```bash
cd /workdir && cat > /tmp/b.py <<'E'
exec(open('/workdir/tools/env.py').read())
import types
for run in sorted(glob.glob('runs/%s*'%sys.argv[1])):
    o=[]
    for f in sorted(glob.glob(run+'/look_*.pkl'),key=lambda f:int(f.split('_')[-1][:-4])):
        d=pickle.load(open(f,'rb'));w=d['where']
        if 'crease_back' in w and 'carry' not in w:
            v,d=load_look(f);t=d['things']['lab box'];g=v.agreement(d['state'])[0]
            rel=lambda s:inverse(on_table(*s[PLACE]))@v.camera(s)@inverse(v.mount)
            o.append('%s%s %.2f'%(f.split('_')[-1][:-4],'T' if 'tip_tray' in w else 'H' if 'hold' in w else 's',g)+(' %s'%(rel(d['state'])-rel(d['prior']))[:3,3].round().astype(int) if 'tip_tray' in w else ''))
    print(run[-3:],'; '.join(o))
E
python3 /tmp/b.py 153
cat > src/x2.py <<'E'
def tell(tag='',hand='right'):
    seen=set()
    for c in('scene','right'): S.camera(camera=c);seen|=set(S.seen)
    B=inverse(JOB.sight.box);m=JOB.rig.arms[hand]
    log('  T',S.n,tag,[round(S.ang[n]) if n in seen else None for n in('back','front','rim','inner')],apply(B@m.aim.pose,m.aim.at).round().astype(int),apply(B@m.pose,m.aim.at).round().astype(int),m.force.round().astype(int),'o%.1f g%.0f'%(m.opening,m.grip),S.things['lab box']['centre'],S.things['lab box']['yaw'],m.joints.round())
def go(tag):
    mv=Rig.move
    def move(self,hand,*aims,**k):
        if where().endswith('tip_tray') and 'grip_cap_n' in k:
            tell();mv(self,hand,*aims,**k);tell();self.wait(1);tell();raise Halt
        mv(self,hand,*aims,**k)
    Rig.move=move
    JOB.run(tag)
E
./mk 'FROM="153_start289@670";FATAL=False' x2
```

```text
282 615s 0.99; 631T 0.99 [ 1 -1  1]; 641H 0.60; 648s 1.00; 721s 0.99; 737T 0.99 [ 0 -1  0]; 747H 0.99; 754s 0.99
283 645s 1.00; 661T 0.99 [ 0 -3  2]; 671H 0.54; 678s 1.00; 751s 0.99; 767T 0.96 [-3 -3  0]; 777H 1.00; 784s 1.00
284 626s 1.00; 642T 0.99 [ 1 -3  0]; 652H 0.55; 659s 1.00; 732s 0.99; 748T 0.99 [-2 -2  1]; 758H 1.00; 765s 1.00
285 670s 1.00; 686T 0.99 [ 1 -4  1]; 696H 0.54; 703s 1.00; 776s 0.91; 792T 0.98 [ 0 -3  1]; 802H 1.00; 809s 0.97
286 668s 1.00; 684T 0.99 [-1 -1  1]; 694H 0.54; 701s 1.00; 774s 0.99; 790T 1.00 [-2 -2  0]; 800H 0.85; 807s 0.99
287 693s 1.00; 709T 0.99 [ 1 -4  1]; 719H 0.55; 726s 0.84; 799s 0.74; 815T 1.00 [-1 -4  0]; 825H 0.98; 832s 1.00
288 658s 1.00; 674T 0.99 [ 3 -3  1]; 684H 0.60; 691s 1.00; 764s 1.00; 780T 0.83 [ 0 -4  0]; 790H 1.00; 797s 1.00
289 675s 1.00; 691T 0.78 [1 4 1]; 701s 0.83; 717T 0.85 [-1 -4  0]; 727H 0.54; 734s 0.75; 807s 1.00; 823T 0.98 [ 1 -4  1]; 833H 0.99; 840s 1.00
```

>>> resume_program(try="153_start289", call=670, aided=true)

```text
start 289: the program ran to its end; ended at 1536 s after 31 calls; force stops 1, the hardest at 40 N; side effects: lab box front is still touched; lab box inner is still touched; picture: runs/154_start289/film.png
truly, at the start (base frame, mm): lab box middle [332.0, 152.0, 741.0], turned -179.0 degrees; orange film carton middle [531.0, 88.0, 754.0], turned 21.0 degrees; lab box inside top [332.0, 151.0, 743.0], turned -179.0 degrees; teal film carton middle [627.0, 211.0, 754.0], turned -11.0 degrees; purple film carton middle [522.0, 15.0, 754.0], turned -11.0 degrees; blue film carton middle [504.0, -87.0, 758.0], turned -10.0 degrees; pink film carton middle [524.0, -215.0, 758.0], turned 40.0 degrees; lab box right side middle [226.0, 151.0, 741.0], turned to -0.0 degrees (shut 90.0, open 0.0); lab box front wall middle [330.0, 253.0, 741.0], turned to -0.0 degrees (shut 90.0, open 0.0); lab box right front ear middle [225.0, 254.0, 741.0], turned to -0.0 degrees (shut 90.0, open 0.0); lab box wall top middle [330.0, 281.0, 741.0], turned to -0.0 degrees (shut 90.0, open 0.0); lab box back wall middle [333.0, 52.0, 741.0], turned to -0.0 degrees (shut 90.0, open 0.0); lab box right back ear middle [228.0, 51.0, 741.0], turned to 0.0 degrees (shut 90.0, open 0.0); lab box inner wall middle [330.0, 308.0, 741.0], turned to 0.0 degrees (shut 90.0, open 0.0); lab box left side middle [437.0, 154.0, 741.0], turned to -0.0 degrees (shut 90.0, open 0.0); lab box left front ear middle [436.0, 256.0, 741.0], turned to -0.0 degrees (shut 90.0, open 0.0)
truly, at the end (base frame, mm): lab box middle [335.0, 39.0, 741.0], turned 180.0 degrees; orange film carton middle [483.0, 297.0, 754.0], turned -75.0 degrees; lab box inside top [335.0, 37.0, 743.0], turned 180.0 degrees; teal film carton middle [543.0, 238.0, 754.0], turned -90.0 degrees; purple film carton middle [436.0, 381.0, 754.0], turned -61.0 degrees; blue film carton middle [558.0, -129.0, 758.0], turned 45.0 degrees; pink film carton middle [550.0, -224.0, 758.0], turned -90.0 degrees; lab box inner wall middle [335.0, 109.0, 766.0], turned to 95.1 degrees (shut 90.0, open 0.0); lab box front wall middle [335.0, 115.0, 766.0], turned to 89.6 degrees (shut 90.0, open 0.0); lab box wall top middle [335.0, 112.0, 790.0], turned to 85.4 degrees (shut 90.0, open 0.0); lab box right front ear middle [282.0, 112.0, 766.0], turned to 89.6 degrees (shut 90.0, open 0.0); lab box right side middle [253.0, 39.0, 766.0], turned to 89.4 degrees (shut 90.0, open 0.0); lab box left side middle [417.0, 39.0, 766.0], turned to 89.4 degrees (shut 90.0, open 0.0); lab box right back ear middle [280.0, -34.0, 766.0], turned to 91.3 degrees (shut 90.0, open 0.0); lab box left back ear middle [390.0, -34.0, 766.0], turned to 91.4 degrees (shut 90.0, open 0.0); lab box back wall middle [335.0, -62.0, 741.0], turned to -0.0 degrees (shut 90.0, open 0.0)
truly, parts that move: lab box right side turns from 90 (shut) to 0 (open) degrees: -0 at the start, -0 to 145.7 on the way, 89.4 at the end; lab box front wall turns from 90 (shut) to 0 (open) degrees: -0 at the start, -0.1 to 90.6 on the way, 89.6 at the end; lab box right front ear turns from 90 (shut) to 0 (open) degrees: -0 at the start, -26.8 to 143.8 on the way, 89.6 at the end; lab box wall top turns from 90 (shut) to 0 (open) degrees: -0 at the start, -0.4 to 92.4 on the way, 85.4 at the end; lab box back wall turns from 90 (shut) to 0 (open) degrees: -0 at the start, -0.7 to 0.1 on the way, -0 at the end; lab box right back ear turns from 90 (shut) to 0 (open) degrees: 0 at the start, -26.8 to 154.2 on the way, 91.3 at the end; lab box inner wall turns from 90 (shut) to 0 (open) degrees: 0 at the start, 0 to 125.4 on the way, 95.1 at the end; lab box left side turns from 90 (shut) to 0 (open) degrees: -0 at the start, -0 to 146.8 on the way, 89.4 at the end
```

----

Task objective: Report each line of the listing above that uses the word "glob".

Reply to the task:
for run in sorted(glob.glob('runs/%s*'%sys.argv[1])):
    for f in sorted(glob.glob(run+'/look_*.pkl'),key=lambda f:int(f.split('_')[-1][:-4])):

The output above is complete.